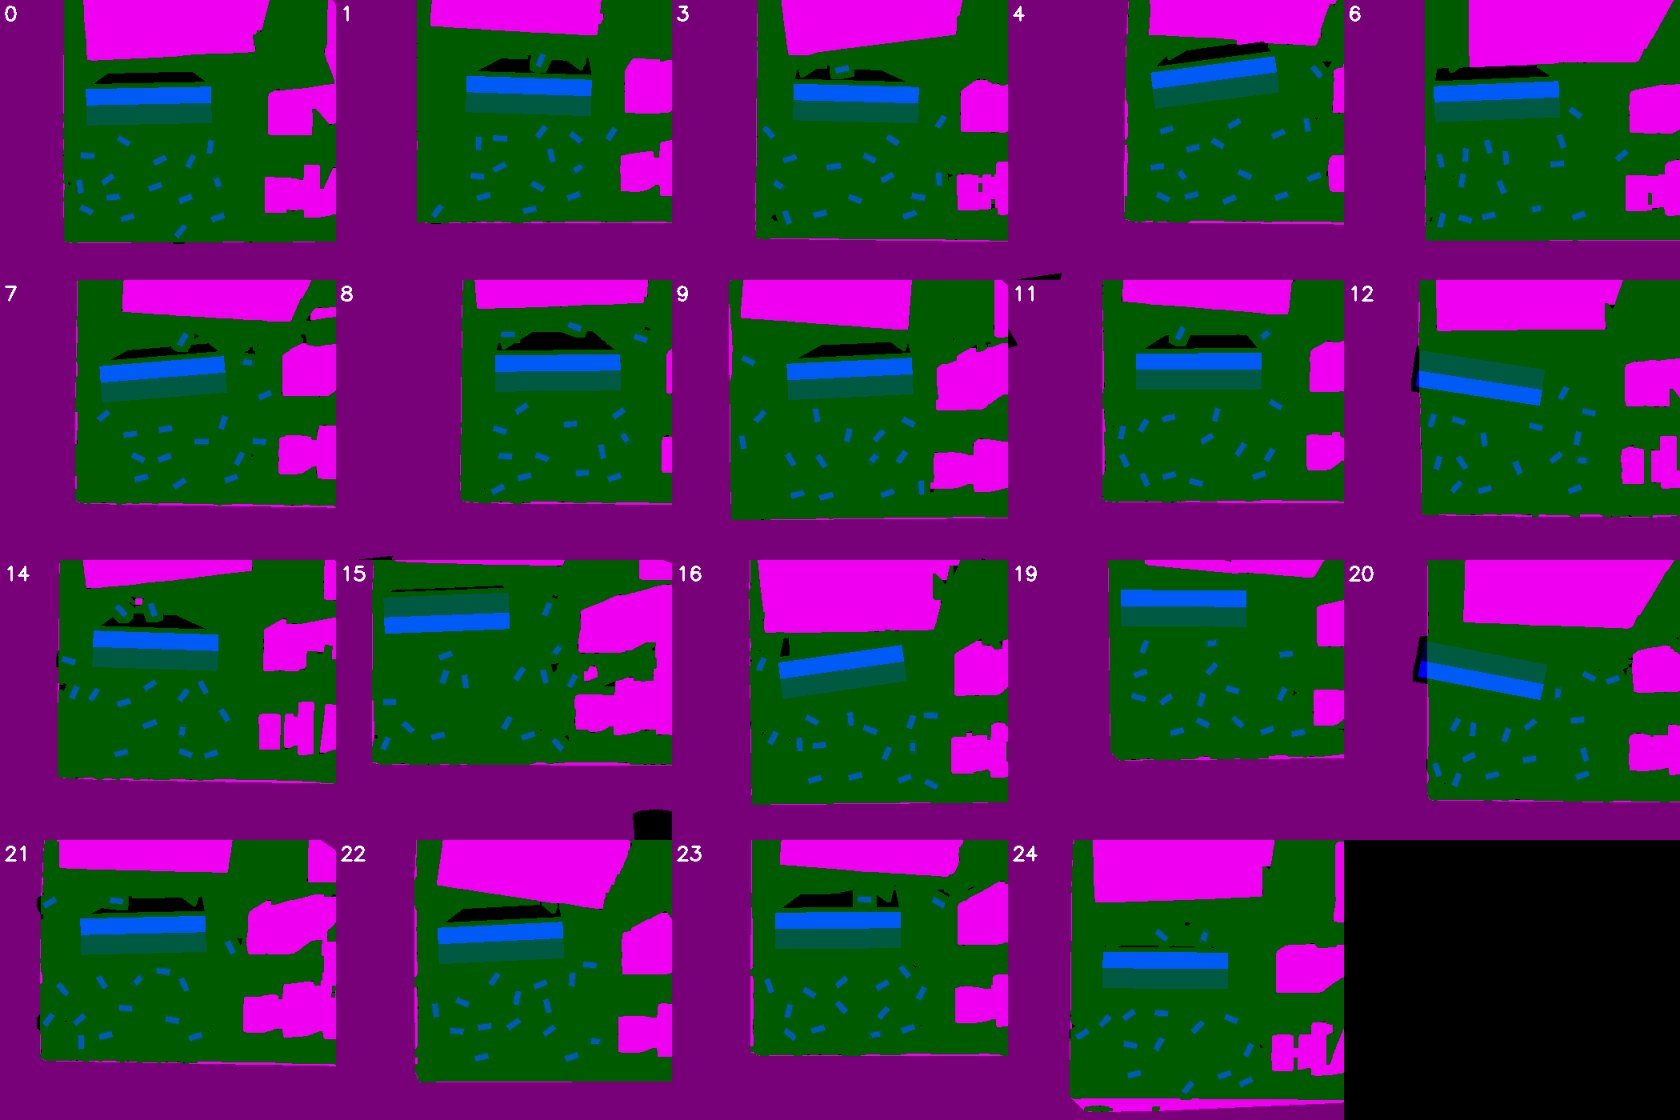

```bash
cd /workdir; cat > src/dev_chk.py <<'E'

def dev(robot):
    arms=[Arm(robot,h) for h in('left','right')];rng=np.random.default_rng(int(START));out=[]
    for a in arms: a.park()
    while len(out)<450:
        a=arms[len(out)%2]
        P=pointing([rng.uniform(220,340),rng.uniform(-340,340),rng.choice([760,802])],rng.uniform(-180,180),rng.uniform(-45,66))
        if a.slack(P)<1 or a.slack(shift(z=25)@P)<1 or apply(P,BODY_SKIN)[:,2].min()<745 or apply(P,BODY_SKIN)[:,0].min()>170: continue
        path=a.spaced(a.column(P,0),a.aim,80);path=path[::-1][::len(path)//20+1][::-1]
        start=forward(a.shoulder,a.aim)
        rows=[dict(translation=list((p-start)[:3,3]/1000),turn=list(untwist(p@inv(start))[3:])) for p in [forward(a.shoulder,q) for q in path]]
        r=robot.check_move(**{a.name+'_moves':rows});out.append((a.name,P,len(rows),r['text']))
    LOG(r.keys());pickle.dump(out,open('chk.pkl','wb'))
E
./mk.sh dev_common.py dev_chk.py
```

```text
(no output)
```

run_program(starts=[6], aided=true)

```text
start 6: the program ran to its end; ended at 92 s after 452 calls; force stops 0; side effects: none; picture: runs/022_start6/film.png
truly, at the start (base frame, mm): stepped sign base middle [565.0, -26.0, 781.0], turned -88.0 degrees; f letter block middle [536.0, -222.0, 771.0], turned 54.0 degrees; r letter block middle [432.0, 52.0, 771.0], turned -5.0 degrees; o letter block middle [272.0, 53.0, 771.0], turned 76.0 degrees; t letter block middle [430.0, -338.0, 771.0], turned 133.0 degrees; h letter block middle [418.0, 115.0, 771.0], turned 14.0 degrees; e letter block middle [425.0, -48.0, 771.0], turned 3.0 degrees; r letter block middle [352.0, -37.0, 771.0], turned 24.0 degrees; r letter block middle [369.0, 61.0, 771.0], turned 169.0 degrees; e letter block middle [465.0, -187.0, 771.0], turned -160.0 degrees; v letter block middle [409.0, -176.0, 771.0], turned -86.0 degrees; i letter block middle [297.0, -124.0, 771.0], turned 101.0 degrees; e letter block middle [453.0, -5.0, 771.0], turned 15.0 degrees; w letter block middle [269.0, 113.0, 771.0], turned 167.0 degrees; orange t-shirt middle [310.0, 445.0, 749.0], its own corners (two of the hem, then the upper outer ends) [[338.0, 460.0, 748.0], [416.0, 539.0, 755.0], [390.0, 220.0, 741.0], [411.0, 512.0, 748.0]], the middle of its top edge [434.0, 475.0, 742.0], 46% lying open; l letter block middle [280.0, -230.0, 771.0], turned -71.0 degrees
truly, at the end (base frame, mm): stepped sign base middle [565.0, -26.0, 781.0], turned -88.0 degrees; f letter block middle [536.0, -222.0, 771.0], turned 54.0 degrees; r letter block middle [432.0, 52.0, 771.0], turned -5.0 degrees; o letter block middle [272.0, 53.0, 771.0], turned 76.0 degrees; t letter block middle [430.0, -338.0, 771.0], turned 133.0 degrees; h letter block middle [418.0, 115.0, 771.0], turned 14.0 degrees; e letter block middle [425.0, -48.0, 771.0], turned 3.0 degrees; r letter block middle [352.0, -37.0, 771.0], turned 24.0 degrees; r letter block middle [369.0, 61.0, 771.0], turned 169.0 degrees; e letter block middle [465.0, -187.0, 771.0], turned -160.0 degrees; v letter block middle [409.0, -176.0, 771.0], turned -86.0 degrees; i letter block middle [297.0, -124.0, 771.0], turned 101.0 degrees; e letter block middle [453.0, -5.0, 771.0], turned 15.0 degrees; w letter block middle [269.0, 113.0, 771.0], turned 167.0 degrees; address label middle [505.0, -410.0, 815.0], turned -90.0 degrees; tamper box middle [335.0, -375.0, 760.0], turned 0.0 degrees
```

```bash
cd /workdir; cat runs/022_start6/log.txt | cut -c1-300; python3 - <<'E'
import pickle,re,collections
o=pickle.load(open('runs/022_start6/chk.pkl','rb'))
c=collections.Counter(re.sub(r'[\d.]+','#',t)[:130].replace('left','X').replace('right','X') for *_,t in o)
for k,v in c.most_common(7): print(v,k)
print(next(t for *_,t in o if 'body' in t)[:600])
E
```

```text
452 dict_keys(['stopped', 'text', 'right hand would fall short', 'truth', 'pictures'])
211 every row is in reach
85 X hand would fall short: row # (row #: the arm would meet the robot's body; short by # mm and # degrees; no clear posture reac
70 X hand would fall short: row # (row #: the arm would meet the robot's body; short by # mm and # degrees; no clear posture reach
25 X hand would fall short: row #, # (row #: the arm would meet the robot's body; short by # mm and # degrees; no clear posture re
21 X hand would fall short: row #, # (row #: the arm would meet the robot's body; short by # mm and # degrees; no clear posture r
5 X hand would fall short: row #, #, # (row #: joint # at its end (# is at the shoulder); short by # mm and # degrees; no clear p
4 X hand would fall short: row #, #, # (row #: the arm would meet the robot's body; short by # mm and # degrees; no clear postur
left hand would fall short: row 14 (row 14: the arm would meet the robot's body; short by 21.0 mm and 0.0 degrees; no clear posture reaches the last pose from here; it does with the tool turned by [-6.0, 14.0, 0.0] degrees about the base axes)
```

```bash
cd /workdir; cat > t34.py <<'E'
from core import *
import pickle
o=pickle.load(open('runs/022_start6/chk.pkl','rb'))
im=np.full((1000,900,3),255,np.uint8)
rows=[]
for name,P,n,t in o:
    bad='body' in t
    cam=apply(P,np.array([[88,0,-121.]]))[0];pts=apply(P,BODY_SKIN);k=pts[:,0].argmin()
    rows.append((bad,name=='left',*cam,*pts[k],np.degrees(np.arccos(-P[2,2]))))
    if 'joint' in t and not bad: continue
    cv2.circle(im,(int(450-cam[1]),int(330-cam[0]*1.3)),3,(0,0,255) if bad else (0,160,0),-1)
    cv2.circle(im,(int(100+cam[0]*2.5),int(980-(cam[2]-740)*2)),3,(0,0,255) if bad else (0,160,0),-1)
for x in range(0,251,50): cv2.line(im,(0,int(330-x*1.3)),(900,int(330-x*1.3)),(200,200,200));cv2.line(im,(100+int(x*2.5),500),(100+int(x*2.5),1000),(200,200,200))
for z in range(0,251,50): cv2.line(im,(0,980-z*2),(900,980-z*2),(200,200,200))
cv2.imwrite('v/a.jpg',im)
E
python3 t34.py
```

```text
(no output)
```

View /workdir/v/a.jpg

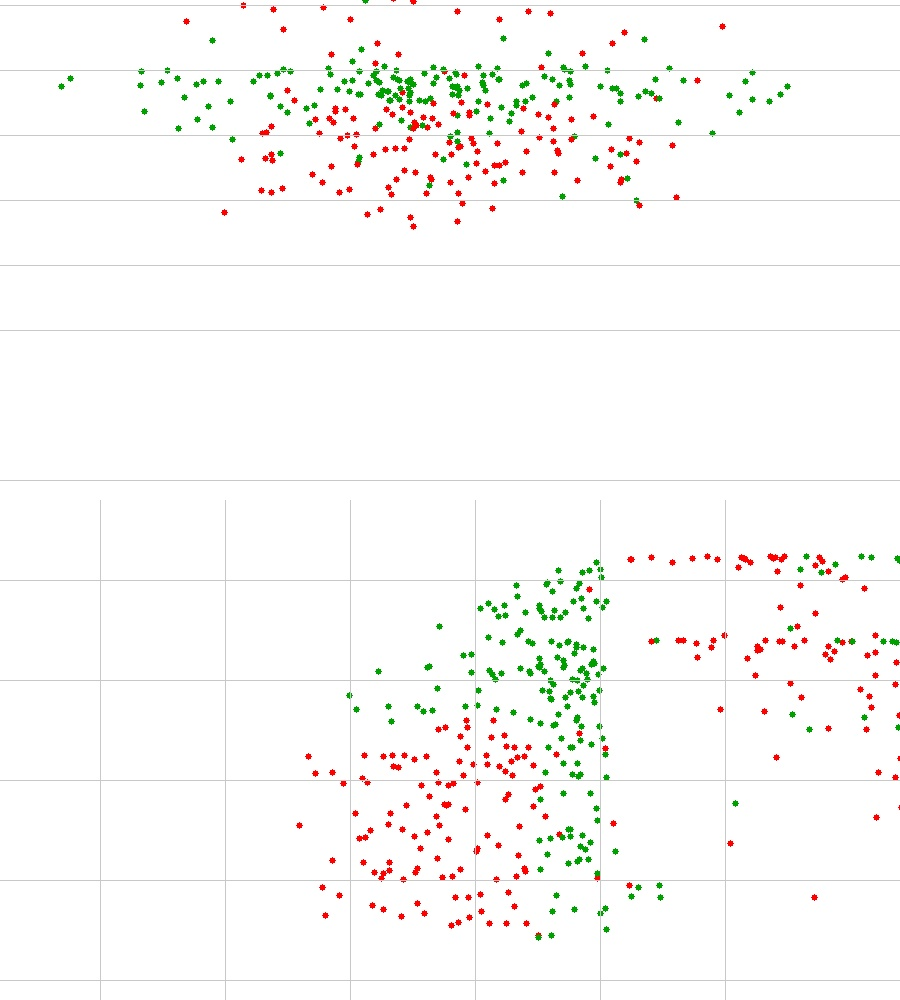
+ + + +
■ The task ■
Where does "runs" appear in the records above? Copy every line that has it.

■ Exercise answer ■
start 6: the program ran to its end; ended at 92 s after 452 calls; force stops 0; side effects: none; picture: runs/022_start6/film.png
cd /workdir; cat runs/022_start6/log.txt | cut -c1-300; python3 - <<'E'
o=pickle.load(open('runs/022_start6/chk.pkl','rb'))
o=pickle.load(open('runs/022_start6/chk.pkl','rb'))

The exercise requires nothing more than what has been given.